Joel Silver, his company Silver Pictures, and its employee Martin Herold have all been named in a lawsuit regarding the death of Silver’s former personal assistant, Carmel Musgrove.
The suit, filed by Musgrove’s estate and parents, is suing all three parties for wrongful death. Musgrove was found dead at age 28 on a beach in Bora Bora during a star-studded trip to the island hot spot in 2015.
In the suit, filed Friday in Los Angeles Superior Court, attorney Brian Watkins laid out the events that led up to Musgrove’s death. Regarding the setting, Watkins wrote, “She, Herold, the Silver-related guests, along with a larger entourage of movie stars and their family members, stayed at the Four Seasons Hotel by occupying over 40 bungalows as part of Jennifer Aniston and Justin Theroux’s honeymoon celebration.” The filing then alleges that “Herold provided Carmel (and possibly others) with cocaine” sometime between Aug. 4, the day Carmel arrived on the island, and Aug. 19.
On Aug. 18, Musgrove attended a fishing trip, followed by lunch and dinner with the Silver family around 4 p.m. and 8 p.m. respectively, according to the suit, which says that the Silver Defendants “furnished Carmel with alcohol” throughout. Later that night, the suit says Musgrove and Herold “exchanged messages of a flirtatious nature” and she visited him in his bungalow where he gave her “additional alcohol, marijuana, and cocaine.” At 11:11 p.m. key swipe records at the hotel recorded Musgrove returning to her room, and around midnight the filing says that she requested matches from the hotel’s front desk. The “delivery of the matches was the last time time anyone reported seeing Carmel alive,” the suit says.

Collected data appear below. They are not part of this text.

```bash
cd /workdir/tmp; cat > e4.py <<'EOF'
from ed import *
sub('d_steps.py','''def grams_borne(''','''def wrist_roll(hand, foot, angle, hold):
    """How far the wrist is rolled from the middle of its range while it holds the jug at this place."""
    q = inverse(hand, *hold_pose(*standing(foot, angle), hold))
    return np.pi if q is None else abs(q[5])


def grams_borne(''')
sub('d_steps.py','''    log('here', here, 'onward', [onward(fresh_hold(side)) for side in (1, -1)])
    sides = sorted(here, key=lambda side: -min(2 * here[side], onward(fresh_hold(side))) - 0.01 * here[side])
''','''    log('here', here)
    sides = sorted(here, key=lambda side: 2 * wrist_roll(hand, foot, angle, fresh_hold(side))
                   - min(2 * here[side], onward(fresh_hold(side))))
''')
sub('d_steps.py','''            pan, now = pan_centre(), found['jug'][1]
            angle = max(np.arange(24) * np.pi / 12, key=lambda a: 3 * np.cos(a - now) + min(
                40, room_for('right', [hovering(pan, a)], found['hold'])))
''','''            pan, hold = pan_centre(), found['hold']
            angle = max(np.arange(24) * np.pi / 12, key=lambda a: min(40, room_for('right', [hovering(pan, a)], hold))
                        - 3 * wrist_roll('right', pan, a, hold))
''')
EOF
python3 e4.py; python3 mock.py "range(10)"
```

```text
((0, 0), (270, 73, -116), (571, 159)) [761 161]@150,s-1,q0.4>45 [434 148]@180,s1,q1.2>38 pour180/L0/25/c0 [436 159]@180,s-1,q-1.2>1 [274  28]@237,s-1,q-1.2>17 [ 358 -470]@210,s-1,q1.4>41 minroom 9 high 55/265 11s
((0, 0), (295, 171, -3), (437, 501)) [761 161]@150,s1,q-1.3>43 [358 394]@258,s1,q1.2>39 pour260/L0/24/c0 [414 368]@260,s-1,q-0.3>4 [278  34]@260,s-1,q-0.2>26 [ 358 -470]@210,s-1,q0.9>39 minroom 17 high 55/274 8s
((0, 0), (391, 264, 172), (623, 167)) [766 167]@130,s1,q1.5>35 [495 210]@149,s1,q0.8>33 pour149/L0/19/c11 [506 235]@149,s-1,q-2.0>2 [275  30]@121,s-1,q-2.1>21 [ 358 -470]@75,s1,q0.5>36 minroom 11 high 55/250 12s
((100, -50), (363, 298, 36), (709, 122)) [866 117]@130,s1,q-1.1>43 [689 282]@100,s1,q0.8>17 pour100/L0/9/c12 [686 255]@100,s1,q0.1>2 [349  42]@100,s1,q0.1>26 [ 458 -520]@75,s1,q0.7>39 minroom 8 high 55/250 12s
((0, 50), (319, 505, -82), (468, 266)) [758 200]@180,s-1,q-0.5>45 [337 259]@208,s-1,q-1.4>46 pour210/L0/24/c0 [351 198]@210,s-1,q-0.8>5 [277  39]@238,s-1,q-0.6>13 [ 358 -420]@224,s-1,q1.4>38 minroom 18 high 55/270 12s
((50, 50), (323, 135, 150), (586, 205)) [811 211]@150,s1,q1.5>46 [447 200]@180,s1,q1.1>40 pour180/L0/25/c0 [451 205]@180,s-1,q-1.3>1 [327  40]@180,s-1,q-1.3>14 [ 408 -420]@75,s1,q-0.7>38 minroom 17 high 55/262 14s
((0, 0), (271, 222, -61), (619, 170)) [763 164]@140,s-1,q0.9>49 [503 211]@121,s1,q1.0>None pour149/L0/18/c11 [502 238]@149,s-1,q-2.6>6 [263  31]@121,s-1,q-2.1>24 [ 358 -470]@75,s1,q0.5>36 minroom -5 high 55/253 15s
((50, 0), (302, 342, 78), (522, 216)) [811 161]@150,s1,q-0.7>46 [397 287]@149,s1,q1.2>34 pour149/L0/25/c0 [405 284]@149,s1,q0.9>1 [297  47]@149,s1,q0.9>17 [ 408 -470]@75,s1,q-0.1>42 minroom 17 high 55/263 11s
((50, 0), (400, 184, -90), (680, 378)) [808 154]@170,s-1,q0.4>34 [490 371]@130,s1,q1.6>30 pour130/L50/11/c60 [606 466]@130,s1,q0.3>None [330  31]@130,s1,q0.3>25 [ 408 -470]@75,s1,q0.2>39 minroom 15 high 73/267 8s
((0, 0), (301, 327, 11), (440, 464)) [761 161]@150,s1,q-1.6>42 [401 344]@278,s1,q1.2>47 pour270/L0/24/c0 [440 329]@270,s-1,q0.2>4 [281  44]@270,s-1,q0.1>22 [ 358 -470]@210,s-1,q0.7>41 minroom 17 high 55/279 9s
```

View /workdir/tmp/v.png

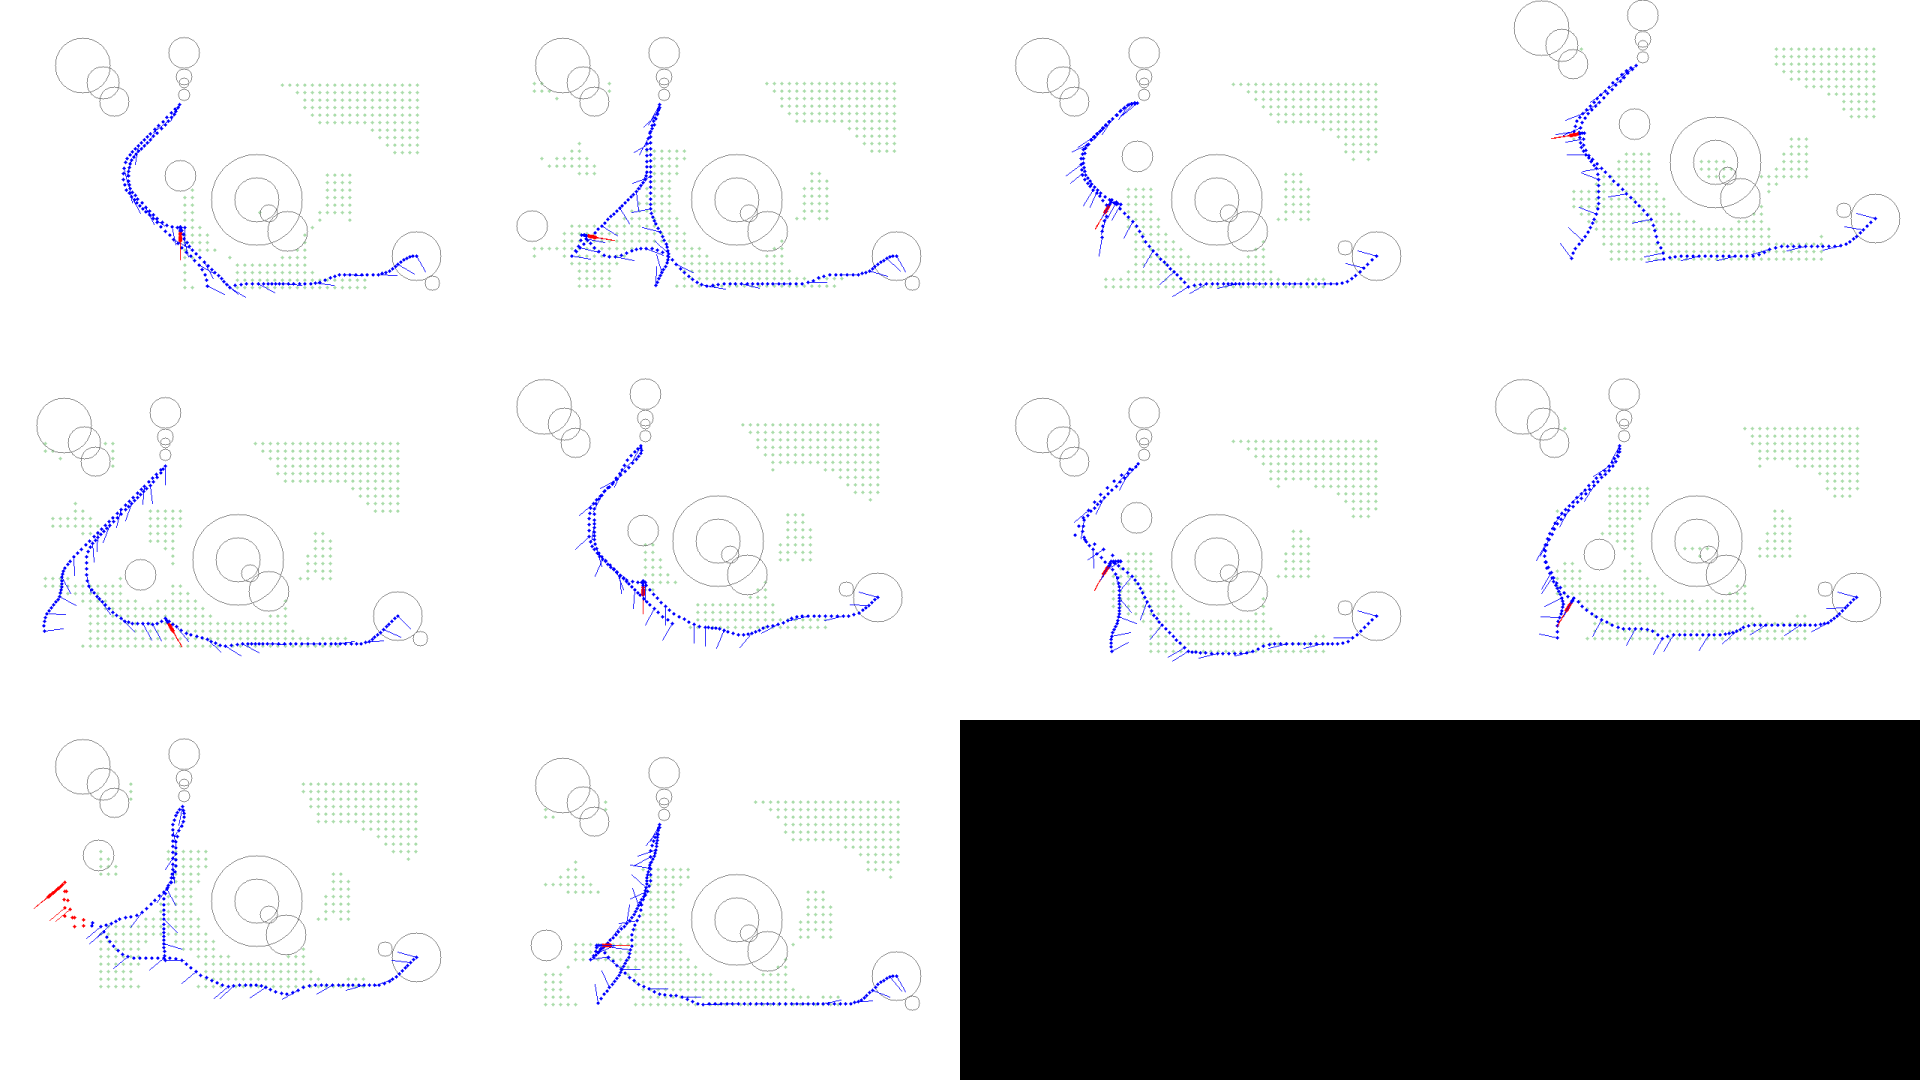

After more than a day of searching, Musgrove’s body was found “floating nude on one of the banks in a nearby lagoon.” Toxicology tests found alcohol, marijuana, and cocaine in her system. The suit cites a French investigation that found her death was the result of five factors: overconsumption of alcohol; consumption of cocaine; fatigue caused by overwork; heat stroke after the fishing trip; and a midnight swim during unfavorable weather conditions. It asserts that the first four factors are “traceable to conduct involving defendants.”